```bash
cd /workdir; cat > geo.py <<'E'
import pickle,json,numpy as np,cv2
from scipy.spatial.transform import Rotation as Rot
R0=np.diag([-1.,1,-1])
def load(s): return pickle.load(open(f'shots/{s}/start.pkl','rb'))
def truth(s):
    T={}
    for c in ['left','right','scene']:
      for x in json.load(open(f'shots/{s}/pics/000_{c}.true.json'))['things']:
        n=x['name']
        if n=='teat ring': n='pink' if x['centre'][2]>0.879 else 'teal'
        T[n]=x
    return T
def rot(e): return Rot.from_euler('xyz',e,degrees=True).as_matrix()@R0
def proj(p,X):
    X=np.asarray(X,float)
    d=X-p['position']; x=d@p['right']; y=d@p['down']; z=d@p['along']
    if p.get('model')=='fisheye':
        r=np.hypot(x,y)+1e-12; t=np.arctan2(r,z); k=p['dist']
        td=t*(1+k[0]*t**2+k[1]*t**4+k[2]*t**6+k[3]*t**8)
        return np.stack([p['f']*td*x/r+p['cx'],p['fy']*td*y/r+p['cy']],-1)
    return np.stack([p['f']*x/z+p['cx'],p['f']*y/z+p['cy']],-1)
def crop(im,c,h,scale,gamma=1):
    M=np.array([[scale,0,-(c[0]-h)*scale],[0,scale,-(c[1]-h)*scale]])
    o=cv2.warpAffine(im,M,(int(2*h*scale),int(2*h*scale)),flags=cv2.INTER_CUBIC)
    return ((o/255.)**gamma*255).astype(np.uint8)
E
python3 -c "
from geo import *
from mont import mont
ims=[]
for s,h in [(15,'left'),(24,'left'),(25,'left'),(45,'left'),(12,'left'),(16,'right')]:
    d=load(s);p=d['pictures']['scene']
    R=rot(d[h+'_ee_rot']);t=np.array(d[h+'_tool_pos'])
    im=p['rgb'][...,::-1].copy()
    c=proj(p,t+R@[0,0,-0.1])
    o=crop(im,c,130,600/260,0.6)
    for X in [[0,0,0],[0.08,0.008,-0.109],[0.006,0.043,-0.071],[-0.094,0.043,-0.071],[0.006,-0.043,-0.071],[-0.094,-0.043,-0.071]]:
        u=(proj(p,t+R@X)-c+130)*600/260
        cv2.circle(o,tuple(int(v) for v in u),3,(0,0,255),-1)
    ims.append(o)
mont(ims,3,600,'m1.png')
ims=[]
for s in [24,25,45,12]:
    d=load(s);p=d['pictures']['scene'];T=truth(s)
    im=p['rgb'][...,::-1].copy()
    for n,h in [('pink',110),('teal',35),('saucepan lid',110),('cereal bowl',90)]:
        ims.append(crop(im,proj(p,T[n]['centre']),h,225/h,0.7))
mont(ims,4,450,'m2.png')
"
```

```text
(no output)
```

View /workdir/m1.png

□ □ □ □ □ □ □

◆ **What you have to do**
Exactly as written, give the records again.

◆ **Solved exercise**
```bash
cd /workdir; cat > geo.py <<'E'
import pickle,json,numpy as np,cv2
from scipy.spatial.transform import Rotation as Rot
R0=np.diag([-1.,1,-1])
def load(s): return pickle.load(open(f'shots/{s}/start.pkl','rb'))
def truth(s):
    T={}
    for c in ['left','right','scene']:
      for x in json.load(open(f'shots/{s}/pics/000_{c}.true.json'))['things']:
        n=x['name']
        if n=='teat ring': n='pink' if x['centre'][2]>0.879 else 'teal'
        T[n]=x
    return T
def rot(e): return Rot.from_euler('xyz',e,degrees=True).as_matrix()@R0
def proj(p,X):
    X=np.asarray(X,float)
    d=X-p['position']; x=d@p['right']; y=d@p['down']; z=d@p['along']
    if p.get('model')=='fisheye':
        r=np.hypot(x,y)+1e-12; t=np.arctan2(r,z); k=p['dist']
        td=t*(1+k[0]*t**2+k[1]*t**4+k[2]*t**6+k[3]*t**8)
        return np.stack([p['f']*td*x/r+p['cx'],p['fy']*td*y/r+p['cy']],-1)
    return np.stack([p['f']*x/z+p['cx'],p['f']*y/z+p['cy']],-1)
def crop(im,c,h,scale,gamma=1):
    M=np.array([[scale,0,-(c[0]-h)*scale],[0,scale,-(c[1]-h)*scale]])
    o=cv2.warpAffine(im,M,(int(2*h*scale),int(2*h*scale)),flags=cv2.INTER_CUBIC)
    return ((o/255.)**gamma*255).astype(np.uint8)
E
python3 -c "
from geo import *
from mont import mont
ims=[]
for s,h in [(15,'left'),(24,'left'),(25,'left'),(45,'left'),(12,'left'),(16,'right')]:
    d=load(s);p=d['pictures']['scene']
    R=rot(d[h+'_ee_rot']);t=np.array(d[h+'_tool_pos'])
    im=p['rgb'][...,::-1].copy()
    c=proj(p,t+R@[0,0,-0.1])
    o=crop(im,c,130,600/260,0.6)
    for X in [[0,0,0],[0.08,0.008,-0.109],[0.006,0.043,-0.071],[-0.094,0.043,-0.071],[0.006,-0.043,-0.071],[-0.094,-0.043,-0.071]]:
        u=(proj(p,t+R@X)-c+130)*600/260
        cv2.circle(o,tuple(int(v) for v in u),3,(0,0,255),-1)
    ims.append(o)
mont(ims,3,600,'m1.png')
ims=[]
for s in [24,25,45,12]:
    d=load(s);p=d['pictures']['scene'];T=truth(s)
    im=p['rgb'][...,::-1].copy()
    for n,h in [('pink',110),('teal',35),('saucepan lid',110),('cereal bowl',90)]:
        ims.append(crop(im,proj(p,T[n]['centre']),h,225/h,0.7))
mont(ims,4,450,'m2.png')
"
```

```text
(no output)
```

View /workdir/m1.png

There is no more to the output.